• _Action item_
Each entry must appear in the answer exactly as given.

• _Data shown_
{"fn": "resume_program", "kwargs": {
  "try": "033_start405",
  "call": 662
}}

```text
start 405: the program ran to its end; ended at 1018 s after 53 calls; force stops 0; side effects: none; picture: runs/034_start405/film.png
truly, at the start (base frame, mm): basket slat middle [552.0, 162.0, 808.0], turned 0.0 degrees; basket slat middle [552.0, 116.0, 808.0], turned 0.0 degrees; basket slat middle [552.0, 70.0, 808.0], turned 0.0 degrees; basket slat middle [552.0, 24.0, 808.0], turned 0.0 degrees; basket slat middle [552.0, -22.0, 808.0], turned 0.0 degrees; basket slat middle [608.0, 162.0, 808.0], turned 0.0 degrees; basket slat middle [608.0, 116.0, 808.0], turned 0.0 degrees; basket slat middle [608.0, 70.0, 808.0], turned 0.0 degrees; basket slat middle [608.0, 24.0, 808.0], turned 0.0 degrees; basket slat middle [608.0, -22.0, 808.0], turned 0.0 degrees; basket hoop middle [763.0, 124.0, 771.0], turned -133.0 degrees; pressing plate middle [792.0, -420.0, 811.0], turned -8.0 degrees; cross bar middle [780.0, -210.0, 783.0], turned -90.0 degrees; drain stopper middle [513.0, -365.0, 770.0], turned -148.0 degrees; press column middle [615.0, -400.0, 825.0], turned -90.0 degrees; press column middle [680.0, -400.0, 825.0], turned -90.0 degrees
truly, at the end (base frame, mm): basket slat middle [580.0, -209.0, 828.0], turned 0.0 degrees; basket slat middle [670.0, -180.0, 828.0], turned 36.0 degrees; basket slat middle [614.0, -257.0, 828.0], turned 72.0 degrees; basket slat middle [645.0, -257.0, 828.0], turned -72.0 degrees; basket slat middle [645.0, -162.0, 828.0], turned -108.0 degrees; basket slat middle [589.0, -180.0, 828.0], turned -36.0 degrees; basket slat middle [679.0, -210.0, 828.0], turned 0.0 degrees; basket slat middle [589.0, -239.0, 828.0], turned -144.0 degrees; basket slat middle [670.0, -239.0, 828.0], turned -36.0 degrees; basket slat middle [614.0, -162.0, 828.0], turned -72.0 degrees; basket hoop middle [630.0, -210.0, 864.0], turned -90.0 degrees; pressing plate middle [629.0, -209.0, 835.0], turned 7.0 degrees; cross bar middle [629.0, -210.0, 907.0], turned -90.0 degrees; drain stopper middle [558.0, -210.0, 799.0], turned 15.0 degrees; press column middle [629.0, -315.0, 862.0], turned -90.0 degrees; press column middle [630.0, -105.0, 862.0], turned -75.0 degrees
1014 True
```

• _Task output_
{"fn": "resume_program", "kwargs": {
  "try": "033_start405",
  "call": 662
}}

```text
start 405: the program ran to its end; ended at 1018 s after 53 calls; force stops 0; side effects: none; picture: runs/034_start405/film.png
truly, at the start (base frame, mm): basket slat middle [552.0, 162.0, 808.0], turned 0.0 degrees; basket slat middle [552.0, 116.0, 808.0], turned 0.0 degrees; basket slat middle [552.0, 70.0, 808.0], turned 0.0 degrees; basket slat middle [552.0, 24.0, 808.0], turned 0.0 degrees; basket slat middle [552.0, -22.0, 808.0], turned 0.0 degrees; basket slat middle [608.0, 162.0, 808.0], turned 0.0 degrees; basket slat middle [608.0, 116.0, 808.0], turned 0.0 degrees; basket slat middle [608.0, 70.0, 808.0], turned 0.0 degrees; basket slat middle [608.0, 24.0, 808.0], turned 0.0 degrees; basket slat middle [608.0, -22.0, 808.0], turned 0.0 degrees; basket hoop middle [763.0, 124.0, 771.0], turned -133.0 degrees; pressing plate middle [792.0, -420.0, 811.0], turned -8.0 degrees; cross bar middle [780.0, -210.0, 783.0], turned -90.0 degrees; drain stopper middle [513.0, -365.0, 770.0], turned -148.0 degrees; press column middle [615.0, -400.0, 825.0], turned -90.0 degrees; press column middle [680.0, -400.0, 825.0], turned -90.0 degrees
truly, at the end (base frame, mm): basket slat middle [580.0, -209.0, 828.0], turned 0.0 degrees; basket slat middle [670.0, -180.0, 828.0], turned 36.0 degrees; basket slat middle [614.0, -257.0, 828.0], turned 72.0 degrees; basket slat middle [645.0, -257.0, 828.0], turned -72.0 degrees; basket slat middle [645.0, -162.0, 828.0], turned -108.0 degrees; basket slat middle [589.0, -180.0, 828.0], turned -36.0 degrees; basket slat middle [679.0, -210.0, 828.0], turned 0.0 degrees; basket slat middle [589.0, -239.0, 828.0], turned -144.0 degrees; basket slat middle [670.0, -239.0, 828.0], turned -36.0 degrees; basket slat middle [614.0, -162.0, 828.0], turned -72.0 degrees; basket hoop middle [630.0, -210.0, 864.0], turned -90.0 degrees; pressing plate middle [629.0, -209.0, 835.0], turned 7.0 degrees; cross bar middle [629.0, -210.0, 907.0], turned -90.0 degrees; drain stopper middle [558.0, -210.0, 799.0], turned 15.0 degrees; press column middle [629.0, -315.0, 862.0], turned -90.0 degrees; press column middle [630.0, -105.0, 862.0], turned -75.0 degrees
1014 True
```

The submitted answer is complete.